Impressions and Comparisons
Updated: Jan 10, 2020
Before I left for India, my dad's coworker and friend, Amit, who had lived in Bangalore for years, wished me a good trip. He told me this: "India is many countries in one. You will find many religions, cultures, languages, traditions, festivals, food, landscape, history, colors, entertainment, and so on. In spite of these various differences, and in spite of various challenges of politics, corruption, caste, income brackets – it somehow works. It even works pretty well, there is still democracy, freedom, respect of core values, and people are happy and making the best." He then said something that has been in my head since I read his parting email: that I would love India, but only if I didn't compare it to Canada or the United States. India is in itself a new world, and it wouldn't do to try and compare it to the familiar.
I've been trying my hardest to keep this in mind as I work through my first week in India, and for the most part, I feel that I've managed fairly well.
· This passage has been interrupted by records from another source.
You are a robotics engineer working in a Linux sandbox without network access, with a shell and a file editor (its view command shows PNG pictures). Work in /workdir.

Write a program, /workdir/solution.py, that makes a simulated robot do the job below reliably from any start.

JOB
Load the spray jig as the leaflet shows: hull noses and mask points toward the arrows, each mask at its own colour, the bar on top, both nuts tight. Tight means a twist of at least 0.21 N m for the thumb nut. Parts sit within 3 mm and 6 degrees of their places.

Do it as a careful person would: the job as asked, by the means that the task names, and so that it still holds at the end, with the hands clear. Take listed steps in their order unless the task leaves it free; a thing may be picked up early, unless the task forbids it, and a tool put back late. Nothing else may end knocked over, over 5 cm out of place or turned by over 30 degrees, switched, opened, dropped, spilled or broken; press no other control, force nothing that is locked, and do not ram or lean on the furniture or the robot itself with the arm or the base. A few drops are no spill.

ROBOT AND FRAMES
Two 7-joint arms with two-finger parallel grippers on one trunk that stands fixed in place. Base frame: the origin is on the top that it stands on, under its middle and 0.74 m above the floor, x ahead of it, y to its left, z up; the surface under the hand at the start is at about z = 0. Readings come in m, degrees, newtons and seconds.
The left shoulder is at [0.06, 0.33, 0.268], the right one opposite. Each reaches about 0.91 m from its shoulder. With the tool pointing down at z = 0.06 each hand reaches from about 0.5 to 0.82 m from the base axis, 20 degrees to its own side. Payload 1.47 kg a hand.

My impression of India has thus far been wholly positive: the organized chaos of driving, traffic, and crossing the street is a rush of adrenaline and entertainment, the food is new and exciting every meal, and the history I've already seen is a new style and age I've never experienced before. In talking to friends and family back home, I have told them how happy I am to have the chance to have this be my reality for a few months. But how much of these impressions are in reality comparisons to what I was living before? How long before I get tired of all this "new" and my "impressions" become negative?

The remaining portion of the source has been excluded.